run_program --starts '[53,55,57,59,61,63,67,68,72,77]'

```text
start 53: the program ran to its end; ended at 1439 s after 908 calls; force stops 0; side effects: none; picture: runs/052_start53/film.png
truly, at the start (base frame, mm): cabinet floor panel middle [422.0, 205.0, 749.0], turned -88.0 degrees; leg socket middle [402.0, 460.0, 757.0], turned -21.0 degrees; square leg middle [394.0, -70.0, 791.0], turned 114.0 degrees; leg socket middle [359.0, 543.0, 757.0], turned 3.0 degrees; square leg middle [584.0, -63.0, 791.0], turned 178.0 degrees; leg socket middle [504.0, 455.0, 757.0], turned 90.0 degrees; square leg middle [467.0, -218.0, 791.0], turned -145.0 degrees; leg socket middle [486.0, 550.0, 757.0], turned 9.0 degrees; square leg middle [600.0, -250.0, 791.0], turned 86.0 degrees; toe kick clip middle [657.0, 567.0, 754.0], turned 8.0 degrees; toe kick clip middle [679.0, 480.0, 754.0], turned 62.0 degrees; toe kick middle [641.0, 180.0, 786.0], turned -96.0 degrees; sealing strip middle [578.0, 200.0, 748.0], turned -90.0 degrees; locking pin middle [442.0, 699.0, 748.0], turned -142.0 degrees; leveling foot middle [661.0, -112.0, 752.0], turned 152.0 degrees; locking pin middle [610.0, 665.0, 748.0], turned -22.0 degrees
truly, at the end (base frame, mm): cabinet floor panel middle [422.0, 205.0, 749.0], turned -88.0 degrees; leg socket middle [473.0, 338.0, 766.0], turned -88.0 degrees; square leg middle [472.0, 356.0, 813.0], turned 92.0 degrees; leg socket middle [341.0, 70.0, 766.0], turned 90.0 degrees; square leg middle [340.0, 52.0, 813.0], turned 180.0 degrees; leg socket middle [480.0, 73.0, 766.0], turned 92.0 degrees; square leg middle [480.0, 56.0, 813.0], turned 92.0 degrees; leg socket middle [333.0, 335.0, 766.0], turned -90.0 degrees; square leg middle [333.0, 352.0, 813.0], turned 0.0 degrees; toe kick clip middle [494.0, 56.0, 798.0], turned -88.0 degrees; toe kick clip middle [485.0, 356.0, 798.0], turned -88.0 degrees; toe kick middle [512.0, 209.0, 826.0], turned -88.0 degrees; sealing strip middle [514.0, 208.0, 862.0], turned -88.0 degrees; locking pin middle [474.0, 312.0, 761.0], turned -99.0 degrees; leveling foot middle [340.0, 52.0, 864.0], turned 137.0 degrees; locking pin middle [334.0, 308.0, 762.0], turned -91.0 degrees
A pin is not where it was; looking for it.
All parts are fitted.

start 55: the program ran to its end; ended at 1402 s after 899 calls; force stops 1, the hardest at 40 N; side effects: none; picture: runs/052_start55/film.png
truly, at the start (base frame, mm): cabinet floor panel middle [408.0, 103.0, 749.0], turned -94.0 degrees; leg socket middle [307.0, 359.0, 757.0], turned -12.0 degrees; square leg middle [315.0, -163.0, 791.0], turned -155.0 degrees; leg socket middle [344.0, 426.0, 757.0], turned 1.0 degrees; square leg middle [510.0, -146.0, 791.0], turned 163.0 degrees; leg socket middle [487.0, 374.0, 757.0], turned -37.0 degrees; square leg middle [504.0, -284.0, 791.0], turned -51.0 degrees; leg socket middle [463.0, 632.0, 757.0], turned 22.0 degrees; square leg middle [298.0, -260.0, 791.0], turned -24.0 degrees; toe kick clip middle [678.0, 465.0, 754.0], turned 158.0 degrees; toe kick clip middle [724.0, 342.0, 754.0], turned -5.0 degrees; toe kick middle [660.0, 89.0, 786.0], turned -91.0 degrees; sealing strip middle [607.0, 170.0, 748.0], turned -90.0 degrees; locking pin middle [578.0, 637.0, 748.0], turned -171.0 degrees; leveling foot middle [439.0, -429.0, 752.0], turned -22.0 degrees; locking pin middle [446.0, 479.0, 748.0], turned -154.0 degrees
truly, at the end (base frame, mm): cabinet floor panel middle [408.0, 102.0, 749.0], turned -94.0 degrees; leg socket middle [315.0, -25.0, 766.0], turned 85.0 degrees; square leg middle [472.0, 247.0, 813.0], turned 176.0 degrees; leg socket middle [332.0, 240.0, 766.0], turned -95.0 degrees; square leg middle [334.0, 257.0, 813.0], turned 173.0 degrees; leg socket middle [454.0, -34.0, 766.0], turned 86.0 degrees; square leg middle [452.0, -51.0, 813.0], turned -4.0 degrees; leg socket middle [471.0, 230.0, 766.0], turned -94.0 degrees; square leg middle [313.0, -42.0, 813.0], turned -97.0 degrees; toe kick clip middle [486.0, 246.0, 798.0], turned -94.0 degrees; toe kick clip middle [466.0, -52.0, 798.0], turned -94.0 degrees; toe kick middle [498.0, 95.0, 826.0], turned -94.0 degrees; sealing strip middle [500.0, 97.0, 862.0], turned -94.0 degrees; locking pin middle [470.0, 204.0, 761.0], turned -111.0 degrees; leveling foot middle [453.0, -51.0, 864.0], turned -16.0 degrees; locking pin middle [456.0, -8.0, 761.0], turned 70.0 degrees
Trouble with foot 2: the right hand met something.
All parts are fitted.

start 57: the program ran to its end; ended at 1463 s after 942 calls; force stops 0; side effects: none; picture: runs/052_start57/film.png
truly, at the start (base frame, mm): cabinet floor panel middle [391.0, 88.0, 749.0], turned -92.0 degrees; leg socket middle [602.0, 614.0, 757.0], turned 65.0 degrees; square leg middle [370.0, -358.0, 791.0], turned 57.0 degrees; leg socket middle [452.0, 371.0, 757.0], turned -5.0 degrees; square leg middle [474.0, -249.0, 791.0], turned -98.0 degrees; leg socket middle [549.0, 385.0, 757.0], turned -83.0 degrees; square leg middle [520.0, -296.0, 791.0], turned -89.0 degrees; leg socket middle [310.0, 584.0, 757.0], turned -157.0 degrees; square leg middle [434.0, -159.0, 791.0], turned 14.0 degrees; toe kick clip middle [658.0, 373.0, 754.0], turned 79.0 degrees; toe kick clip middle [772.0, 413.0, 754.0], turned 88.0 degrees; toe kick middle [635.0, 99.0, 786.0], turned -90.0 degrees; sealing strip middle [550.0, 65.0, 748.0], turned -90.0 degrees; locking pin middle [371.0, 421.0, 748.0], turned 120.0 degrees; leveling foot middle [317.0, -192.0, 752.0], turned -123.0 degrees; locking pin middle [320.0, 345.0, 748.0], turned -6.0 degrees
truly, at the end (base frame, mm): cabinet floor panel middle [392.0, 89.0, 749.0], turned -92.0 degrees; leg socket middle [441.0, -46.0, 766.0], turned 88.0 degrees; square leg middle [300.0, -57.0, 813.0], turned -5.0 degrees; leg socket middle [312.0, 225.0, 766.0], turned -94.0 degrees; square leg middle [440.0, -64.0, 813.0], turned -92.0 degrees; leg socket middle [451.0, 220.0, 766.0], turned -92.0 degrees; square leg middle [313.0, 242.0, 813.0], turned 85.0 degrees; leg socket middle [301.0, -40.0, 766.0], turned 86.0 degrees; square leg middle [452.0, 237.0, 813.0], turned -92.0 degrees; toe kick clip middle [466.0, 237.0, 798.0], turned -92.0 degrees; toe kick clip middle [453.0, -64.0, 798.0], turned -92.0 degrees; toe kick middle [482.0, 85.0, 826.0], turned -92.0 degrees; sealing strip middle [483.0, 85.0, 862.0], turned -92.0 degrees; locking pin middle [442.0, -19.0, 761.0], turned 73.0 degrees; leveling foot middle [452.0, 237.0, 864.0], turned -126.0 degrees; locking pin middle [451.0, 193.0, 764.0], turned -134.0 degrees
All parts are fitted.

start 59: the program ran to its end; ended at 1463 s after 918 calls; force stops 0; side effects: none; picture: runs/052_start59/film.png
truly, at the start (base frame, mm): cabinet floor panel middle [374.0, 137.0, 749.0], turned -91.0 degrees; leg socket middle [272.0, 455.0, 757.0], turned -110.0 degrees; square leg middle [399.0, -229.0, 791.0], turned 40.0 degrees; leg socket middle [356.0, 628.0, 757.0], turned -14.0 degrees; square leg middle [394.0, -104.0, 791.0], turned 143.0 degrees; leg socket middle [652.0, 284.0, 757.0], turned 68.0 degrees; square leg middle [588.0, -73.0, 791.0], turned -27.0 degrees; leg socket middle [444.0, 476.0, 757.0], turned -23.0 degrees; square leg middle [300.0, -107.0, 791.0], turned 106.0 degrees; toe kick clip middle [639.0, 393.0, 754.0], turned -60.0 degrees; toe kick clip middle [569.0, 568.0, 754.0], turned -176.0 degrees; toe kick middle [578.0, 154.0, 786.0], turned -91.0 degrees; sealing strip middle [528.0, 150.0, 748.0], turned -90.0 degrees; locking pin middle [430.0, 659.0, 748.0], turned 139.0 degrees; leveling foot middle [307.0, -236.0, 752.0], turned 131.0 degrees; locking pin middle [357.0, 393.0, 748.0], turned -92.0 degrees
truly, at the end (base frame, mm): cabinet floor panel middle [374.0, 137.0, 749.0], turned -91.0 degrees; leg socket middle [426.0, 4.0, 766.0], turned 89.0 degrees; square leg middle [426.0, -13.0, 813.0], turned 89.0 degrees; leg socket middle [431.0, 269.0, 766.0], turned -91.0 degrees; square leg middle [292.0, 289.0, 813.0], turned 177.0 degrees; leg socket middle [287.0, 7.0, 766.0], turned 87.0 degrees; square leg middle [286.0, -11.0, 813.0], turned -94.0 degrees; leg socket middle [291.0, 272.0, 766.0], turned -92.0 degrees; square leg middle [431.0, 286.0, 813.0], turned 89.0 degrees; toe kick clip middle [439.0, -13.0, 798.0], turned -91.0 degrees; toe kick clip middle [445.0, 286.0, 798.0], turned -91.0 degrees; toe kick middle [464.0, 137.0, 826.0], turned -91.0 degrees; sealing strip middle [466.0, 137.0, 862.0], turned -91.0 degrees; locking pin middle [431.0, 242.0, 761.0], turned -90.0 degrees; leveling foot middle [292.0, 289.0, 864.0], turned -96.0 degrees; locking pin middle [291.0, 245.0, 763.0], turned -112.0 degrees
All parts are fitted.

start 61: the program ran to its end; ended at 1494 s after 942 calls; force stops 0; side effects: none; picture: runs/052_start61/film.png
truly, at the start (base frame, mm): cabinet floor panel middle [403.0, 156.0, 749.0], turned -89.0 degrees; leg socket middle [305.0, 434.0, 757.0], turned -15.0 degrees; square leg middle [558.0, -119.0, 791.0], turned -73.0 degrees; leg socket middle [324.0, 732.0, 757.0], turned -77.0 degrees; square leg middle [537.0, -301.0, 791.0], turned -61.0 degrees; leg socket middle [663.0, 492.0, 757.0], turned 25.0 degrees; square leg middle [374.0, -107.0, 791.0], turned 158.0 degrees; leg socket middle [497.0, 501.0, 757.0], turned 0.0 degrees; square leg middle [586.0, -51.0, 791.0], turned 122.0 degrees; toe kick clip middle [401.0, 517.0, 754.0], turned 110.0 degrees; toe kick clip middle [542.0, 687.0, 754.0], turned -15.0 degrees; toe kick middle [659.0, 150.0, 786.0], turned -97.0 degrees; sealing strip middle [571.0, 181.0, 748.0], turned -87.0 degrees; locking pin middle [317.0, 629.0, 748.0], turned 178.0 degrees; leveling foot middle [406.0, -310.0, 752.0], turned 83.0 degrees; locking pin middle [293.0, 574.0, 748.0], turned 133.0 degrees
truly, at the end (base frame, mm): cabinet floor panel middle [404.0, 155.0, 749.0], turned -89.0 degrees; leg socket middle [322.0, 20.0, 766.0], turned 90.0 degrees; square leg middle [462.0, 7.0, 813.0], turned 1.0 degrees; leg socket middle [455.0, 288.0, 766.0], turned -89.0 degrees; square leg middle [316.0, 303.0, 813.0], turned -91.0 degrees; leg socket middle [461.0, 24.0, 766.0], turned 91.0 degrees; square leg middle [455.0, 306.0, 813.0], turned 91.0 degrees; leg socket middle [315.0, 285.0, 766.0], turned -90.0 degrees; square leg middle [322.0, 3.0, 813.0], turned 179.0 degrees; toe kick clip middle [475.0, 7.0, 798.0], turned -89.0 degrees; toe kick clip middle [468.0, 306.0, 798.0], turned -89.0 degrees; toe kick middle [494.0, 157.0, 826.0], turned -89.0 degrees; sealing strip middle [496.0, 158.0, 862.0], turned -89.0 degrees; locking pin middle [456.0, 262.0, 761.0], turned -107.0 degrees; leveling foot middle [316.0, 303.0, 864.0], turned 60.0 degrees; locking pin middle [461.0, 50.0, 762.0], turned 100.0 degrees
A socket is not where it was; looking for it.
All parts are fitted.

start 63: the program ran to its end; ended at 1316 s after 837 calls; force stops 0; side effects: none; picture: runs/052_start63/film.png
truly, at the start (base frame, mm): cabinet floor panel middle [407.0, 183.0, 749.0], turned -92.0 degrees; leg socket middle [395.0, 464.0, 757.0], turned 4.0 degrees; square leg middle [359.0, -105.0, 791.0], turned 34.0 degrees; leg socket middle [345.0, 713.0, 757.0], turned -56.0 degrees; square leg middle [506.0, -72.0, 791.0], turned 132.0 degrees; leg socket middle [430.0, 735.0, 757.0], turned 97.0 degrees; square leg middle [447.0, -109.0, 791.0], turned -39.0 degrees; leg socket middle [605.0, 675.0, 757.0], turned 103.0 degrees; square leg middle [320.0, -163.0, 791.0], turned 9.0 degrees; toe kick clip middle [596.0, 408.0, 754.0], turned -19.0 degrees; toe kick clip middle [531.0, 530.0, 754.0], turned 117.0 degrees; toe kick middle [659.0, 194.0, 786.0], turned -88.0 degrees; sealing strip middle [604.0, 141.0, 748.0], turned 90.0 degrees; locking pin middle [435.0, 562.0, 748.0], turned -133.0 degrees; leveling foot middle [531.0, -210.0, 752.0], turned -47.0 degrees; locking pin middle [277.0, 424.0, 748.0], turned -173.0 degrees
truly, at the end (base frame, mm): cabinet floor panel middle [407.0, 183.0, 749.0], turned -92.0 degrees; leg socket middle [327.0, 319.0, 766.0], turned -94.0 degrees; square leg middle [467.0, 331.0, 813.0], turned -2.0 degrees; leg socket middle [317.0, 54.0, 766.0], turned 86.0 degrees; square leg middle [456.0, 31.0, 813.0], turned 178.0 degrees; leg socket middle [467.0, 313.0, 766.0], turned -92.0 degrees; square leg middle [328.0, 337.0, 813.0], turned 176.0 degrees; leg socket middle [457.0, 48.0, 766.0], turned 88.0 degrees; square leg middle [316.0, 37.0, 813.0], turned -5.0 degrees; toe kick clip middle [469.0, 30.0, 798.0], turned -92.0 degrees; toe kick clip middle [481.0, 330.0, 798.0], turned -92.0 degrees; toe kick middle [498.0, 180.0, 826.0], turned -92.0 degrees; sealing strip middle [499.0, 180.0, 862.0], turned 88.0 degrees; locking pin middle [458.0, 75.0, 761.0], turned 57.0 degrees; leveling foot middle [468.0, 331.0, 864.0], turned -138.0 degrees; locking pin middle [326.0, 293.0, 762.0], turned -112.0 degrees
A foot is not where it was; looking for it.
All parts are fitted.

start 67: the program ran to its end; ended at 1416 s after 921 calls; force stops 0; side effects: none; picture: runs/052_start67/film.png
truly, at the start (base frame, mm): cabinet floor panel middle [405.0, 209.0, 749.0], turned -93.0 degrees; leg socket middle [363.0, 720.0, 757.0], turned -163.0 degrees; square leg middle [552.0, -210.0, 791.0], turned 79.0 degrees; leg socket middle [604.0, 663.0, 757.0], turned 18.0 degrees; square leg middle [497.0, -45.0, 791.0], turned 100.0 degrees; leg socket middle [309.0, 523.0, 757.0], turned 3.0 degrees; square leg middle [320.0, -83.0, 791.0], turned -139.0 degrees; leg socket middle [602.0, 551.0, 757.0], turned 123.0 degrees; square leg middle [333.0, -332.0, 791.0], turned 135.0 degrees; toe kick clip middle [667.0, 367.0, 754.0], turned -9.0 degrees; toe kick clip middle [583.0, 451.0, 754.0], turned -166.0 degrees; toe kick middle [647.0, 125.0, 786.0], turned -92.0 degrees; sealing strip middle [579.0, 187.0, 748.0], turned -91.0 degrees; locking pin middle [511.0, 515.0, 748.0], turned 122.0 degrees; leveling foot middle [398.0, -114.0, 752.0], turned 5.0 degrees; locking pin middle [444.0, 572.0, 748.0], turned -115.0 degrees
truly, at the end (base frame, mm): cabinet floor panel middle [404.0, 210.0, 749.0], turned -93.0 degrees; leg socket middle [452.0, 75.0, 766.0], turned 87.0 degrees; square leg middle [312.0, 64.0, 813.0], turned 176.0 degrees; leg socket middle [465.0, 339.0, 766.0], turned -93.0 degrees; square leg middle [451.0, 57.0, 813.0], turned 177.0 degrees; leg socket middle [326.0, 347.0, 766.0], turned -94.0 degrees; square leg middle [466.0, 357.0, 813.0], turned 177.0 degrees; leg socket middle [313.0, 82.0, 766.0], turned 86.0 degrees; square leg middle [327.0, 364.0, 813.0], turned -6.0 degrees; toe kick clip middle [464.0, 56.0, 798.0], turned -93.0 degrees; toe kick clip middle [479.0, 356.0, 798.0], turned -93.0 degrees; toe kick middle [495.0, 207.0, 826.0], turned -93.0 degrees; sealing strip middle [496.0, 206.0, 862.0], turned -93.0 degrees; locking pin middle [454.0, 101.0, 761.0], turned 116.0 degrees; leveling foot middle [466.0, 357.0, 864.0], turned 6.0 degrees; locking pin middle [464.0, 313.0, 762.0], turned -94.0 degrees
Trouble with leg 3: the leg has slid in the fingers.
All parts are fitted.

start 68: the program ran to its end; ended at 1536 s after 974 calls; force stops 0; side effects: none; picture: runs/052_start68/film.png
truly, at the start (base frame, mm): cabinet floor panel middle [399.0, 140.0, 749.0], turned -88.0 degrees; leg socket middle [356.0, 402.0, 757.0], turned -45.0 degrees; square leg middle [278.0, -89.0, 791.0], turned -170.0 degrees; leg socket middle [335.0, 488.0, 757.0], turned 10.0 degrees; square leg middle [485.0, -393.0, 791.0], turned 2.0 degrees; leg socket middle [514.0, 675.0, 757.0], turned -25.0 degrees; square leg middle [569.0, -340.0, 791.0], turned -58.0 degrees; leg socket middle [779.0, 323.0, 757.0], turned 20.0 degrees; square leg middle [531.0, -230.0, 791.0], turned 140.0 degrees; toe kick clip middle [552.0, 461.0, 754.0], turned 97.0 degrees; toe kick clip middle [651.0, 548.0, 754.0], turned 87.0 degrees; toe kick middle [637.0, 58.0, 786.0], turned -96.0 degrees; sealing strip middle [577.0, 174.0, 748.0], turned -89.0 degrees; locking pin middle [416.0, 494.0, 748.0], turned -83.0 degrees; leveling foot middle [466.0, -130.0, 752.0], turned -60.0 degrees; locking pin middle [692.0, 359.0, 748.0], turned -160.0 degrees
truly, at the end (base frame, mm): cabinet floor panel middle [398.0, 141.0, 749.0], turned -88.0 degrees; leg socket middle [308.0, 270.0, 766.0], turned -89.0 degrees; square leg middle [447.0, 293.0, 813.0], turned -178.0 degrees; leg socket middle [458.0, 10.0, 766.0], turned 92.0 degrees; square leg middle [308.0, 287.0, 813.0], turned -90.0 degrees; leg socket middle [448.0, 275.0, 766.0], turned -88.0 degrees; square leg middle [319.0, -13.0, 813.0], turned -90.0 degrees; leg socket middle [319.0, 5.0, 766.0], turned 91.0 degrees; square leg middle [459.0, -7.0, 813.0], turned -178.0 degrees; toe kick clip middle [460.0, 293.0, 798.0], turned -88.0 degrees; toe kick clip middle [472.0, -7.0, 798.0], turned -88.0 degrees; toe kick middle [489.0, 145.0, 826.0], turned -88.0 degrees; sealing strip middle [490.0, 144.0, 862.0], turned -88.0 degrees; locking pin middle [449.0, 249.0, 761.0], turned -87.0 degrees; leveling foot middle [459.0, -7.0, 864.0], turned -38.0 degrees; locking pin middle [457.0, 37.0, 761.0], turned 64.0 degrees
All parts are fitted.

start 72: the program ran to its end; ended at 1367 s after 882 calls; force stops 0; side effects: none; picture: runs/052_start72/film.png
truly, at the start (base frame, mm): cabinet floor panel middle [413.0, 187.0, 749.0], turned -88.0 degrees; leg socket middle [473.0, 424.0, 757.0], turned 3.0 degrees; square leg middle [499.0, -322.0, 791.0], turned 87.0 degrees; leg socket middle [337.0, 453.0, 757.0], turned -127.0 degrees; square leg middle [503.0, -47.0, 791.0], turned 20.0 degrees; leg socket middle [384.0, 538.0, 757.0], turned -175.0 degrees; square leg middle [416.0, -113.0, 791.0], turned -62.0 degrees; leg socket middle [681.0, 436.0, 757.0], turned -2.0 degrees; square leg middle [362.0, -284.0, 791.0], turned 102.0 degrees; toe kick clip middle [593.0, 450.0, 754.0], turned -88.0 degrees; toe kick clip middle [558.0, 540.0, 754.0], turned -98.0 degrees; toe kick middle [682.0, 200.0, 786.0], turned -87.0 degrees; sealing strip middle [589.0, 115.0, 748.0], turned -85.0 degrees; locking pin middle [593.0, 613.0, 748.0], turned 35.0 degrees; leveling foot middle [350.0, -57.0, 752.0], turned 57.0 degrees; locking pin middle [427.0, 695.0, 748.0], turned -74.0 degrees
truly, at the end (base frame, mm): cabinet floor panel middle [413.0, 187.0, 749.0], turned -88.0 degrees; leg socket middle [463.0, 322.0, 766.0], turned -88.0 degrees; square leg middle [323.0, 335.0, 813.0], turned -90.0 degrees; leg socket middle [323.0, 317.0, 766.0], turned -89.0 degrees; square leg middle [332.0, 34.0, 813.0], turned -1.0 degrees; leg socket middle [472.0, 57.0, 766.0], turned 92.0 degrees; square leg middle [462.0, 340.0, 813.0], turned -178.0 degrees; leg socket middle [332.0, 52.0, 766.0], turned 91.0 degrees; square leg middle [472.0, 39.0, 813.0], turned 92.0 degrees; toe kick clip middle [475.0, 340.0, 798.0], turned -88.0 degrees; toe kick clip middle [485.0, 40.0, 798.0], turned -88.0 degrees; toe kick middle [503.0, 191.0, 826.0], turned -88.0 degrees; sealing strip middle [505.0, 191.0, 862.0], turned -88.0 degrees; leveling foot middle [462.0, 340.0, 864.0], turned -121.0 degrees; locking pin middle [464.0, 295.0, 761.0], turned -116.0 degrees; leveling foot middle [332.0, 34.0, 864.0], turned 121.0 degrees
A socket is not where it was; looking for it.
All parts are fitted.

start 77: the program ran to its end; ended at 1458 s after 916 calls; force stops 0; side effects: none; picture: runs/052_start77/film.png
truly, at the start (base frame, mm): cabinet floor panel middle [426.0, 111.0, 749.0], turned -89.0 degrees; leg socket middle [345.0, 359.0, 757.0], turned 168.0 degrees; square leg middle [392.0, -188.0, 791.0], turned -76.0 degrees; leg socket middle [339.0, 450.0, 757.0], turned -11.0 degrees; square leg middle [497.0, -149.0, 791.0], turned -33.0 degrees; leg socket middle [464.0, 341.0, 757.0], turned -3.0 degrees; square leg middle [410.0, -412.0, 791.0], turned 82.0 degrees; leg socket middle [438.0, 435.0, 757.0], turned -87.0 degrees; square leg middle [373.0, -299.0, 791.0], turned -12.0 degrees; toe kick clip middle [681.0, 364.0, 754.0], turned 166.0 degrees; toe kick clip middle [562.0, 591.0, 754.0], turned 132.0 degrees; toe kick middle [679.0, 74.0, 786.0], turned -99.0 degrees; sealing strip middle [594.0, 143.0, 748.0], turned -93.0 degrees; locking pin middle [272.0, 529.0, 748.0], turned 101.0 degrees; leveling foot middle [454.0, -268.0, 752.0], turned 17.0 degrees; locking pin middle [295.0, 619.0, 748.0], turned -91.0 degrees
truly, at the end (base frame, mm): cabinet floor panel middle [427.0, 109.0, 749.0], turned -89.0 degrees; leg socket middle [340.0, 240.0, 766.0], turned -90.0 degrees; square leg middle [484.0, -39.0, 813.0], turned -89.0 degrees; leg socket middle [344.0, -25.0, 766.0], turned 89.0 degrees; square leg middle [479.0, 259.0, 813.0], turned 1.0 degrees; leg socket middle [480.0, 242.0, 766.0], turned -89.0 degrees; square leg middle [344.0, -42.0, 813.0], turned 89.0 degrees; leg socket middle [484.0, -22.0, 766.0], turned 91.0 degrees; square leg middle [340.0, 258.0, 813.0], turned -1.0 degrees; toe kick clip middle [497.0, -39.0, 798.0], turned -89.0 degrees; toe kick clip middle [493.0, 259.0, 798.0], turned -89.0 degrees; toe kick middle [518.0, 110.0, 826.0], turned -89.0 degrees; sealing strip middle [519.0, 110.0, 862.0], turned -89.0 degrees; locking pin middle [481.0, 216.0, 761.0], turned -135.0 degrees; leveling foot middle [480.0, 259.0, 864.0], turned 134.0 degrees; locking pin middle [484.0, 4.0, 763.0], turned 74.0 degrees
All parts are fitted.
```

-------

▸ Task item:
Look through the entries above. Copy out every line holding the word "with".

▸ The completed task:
Trouble with foot 2: the right hand met something.
Trouble with leg 3: the leg has slid in the fingers.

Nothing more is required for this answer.